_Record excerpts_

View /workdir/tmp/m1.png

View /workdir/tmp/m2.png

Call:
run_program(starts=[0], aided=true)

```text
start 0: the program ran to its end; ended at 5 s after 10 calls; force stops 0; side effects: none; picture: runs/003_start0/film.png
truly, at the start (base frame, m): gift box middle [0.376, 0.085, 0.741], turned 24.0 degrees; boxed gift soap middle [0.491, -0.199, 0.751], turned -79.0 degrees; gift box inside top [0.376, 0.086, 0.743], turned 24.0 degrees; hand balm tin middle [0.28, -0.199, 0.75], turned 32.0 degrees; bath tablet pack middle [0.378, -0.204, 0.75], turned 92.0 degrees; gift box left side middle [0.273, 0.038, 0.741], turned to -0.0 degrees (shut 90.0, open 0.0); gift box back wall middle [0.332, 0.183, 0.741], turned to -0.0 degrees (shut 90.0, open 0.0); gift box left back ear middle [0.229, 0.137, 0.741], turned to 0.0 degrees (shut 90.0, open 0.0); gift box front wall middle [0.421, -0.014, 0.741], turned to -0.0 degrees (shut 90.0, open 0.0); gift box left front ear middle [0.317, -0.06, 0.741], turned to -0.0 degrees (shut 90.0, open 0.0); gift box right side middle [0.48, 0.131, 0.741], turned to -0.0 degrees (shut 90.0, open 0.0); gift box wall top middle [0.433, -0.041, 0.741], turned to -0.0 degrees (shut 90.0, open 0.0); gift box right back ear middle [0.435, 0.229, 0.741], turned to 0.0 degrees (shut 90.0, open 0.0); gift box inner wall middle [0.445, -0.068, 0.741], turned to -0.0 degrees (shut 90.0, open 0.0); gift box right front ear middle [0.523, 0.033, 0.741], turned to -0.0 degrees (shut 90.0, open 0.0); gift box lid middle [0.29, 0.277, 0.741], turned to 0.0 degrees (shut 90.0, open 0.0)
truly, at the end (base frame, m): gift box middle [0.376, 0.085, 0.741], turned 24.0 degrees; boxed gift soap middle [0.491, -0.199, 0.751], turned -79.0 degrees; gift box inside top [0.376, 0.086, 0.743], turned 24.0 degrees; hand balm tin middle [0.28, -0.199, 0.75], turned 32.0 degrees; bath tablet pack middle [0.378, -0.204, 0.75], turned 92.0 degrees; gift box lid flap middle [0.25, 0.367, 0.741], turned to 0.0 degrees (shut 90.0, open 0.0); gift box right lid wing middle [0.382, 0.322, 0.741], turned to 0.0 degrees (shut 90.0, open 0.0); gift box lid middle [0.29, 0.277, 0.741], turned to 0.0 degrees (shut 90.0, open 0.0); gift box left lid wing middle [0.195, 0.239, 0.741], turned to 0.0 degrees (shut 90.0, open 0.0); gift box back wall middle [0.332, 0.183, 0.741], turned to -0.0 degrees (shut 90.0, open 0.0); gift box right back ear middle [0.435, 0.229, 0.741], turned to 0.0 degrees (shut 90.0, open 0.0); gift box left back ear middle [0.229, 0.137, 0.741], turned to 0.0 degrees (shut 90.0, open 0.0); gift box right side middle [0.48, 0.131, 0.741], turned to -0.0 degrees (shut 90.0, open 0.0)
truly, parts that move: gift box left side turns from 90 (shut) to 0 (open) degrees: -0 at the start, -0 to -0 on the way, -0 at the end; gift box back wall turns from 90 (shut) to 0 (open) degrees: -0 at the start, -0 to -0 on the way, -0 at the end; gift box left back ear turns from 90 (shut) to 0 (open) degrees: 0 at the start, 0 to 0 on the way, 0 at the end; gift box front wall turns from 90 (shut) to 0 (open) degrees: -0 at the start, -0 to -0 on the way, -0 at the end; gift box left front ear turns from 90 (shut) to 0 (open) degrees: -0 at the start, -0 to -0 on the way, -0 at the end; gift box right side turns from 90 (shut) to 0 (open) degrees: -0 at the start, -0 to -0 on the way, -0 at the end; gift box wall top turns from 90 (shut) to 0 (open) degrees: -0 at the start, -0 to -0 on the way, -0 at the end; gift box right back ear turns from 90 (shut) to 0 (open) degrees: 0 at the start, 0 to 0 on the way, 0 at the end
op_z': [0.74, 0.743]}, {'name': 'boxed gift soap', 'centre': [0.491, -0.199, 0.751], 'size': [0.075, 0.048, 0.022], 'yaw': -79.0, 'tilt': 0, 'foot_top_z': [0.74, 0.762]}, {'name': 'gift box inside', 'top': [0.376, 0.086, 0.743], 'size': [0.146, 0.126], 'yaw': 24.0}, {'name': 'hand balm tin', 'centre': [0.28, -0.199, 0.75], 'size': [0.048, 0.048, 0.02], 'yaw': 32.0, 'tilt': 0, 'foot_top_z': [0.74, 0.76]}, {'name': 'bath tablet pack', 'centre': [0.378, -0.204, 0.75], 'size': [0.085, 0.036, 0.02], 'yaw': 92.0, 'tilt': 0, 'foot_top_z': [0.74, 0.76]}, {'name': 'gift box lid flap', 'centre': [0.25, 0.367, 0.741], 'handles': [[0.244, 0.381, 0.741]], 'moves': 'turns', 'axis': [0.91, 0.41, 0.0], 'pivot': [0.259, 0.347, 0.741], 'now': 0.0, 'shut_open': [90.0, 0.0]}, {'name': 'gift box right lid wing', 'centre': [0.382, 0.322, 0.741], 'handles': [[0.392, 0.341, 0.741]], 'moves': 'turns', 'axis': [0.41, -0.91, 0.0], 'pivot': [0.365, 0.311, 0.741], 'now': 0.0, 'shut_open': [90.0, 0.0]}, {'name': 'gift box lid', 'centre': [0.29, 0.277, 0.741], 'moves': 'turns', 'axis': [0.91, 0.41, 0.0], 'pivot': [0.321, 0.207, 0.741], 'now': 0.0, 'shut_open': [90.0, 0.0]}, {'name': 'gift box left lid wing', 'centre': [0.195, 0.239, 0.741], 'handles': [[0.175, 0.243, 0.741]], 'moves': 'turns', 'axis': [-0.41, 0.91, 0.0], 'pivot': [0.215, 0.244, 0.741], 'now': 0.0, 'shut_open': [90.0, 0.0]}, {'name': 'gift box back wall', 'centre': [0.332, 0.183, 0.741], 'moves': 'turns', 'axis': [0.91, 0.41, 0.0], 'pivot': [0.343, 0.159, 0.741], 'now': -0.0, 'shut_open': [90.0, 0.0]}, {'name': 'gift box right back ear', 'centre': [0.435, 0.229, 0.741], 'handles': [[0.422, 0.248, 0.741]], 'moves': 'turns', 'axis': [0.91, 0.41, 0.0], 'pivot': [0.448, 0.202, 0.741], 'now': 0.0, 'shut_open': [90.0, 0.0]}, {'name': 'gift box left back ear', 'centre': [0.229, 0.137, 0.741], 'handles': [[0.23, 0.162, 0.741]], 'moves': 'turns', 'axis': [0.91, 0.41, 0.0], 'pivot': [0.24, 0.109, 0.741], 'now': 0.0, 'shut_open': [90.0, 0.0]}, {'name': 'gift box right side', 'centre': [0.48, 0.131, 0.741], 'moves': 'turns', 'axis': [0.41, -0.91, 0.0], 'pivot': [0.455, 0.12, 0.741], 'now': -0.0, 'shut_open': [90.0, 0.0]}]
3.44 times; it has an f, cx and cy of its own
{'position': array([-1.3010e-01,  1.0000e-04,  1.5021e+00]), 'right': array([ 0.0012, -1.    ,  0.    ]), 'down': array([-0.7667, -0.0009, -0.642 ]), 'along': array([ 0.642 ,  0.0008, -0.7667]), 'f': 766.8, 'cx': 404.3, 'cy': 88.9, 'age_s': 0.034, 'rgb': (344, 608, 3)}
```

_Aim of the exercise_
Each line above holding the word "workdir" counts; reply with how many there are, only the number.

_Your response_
2